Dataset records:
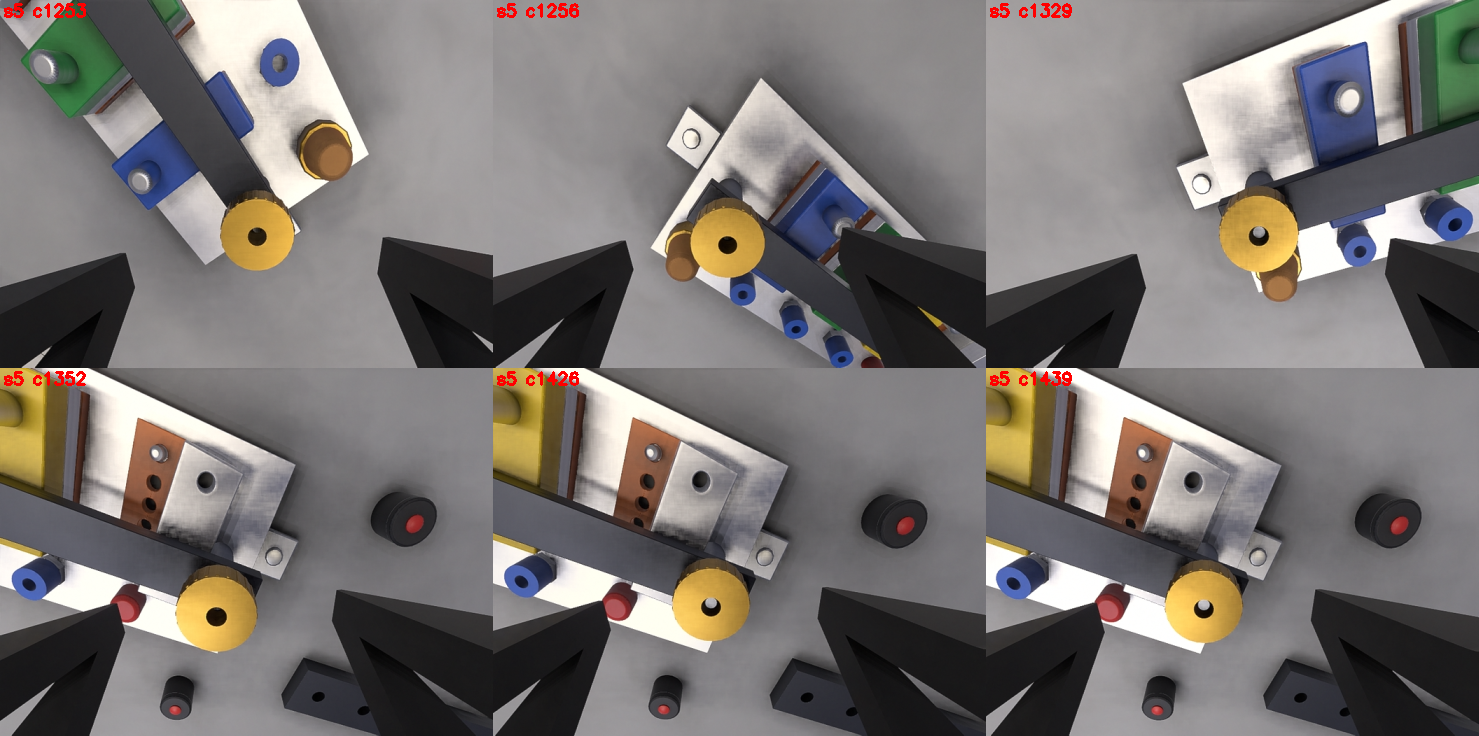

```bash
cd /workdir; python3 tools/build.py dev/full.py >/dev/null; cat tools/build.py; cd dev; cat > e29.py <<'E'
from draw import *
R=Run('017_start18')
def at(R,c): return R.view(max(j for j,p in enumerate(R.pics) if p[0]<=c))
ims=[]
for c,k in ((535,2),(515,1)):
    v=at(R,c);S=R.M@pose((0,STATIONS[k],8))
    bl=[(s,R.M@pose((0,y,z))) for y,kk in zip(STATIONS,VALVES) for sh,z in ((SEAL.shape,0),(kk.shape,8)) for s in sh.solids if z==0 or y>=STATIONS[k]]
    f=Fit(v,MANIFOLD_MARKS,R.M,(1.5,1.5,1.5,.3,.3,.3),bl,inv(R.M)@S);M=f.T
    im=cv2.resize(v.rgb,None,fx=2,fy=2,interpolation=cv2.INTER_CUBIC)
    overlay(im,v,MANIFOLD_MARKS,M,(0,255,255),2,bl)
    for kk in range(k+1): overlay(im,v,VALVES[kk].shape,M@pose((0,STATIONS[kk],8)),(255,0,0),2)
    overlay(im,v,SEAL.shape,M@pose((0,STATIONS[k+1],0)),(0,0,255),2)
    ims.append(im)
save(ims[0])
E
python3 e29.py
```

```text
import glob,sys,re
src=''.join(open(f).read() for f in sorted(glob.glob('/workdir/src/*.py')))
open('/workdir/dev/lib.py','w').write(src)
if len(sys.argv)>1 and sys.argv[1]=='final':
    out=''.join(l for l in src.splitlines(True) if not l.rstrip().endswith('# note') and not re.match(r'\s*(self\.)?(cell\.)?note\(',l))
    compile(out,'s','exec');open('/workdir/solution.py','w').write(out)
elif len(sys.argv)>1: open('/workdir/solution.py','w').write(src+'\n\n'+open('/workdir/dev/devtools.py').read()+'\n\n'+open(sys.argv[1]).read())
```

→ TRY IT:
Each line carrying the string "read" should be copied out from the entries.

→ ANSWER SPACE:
src=''.join(open(f).read() for f in sorted(glob.glob('/workdir/src/*.py')))
elif len(sys.argv)>1: open('/workdir/solution.py','w').write(src+'\n\n'+open('/workdir/dev/devtools.py').read()+'\n\n'+open(sys.argv[1]).read())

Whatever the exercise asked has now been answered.